A system according to claims 42 or 43, wherein the measurement rate and/or the data acquisition rate for one or more of the sensors and instruments is set and/or modified (780, 218, 232) according to the velocity of the rail vehicles consist, such velocity being evaluated from wheel sensors signals or by other suitable means.
A system according to claims 42 or 43, wherein at least a part of said first means (780, 786, 789, 799) and of second means (810 to 813, 821) are interconnected by said interconnection means (795, 796, 797, 807, 814) in the form of a local area (815) network (798).
A system according to claims 42 or 43, wherein at least a part of said second means (810 to 813, 821) are directly or indirectly connected by cables and/or by optical fibres and/or by wireless links and/or particularly by the Internet network (824) to remote data processing centres (834) and/or to railway safety and signalling data processing systems (843) and/or to other railway data processing systems (852).
A system according to claim 53 and to claim 46, comprising a software application which recognizes from imaging data the placards provided for hazardous goods transportation and, by optical characters recognition, the relevant codes and associates such hazardous goods information to the relevant vehicle and, if applicable, to the net weight of an hazardous good loaded on the passing rail vehicle, such information for one or more vehicles in a consist constituting a set of information that may be sent to other systems or may be stored for a possible later access by other systems or may be used to generate alarms for the railway safety and signalling system if the relevant transport of hazardous goods does not comply with one or more restrictions for the circulation on a relevant rail track section.
A system according to claim 53, wherein a portable data processing unit (846) provided with a wireless communication device (847) receives data and information from a system installation (815) to support the mandated personnel in finding a vehicle for which such system installation has detected one or more defects and/or hazardous conditions and in the performance of the relevant actions to be carried out by such personnel.
A system according to claim 53, wherein one or more remote system remote management centres (834) interconnected with a system installation (815) maintain the software and the data sets of such system installation and/or monitor the correct functioning of such system installation, possibly also using satellite (825) and terrestrial (826) communication systems.

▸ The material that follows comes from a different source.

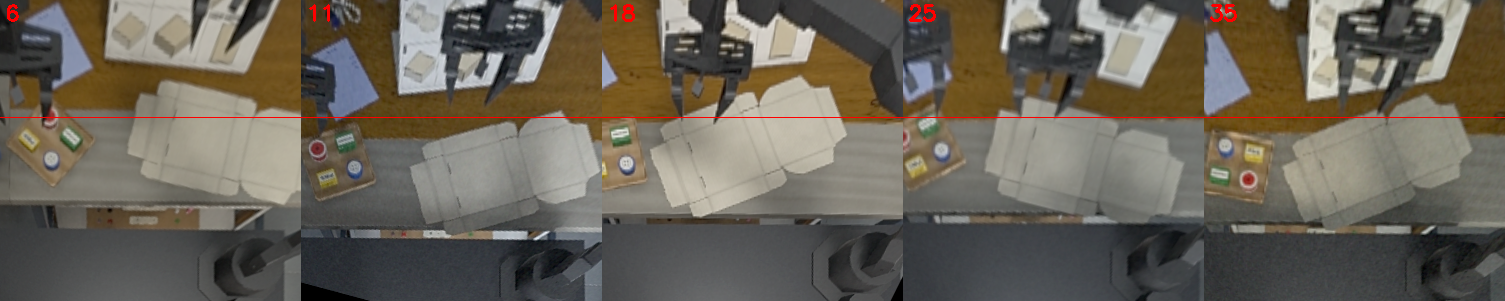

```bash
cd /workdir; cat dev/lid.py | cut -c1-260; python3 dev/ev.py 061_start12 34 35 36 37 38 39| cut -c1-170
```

A system according to claims 42 or 43 and to the method of claim 17, wherein the information on defects and hazardous conditions detected for a passing rail vehicle, and particularly for those defects that do not correspond to a severe immediate hazard, is associated with the unique identity of the passing rail vehicle and directly or indirectly (834, 842) made available to information systems (842) related to rolling stock maintenance.
A system according to claims 42 or 43 and to the method of claim 17, wherein the unique identity of the passing rail vehicle is made available directly or indirectly (834, 842) to information systems (842) related to rail transportation logistics.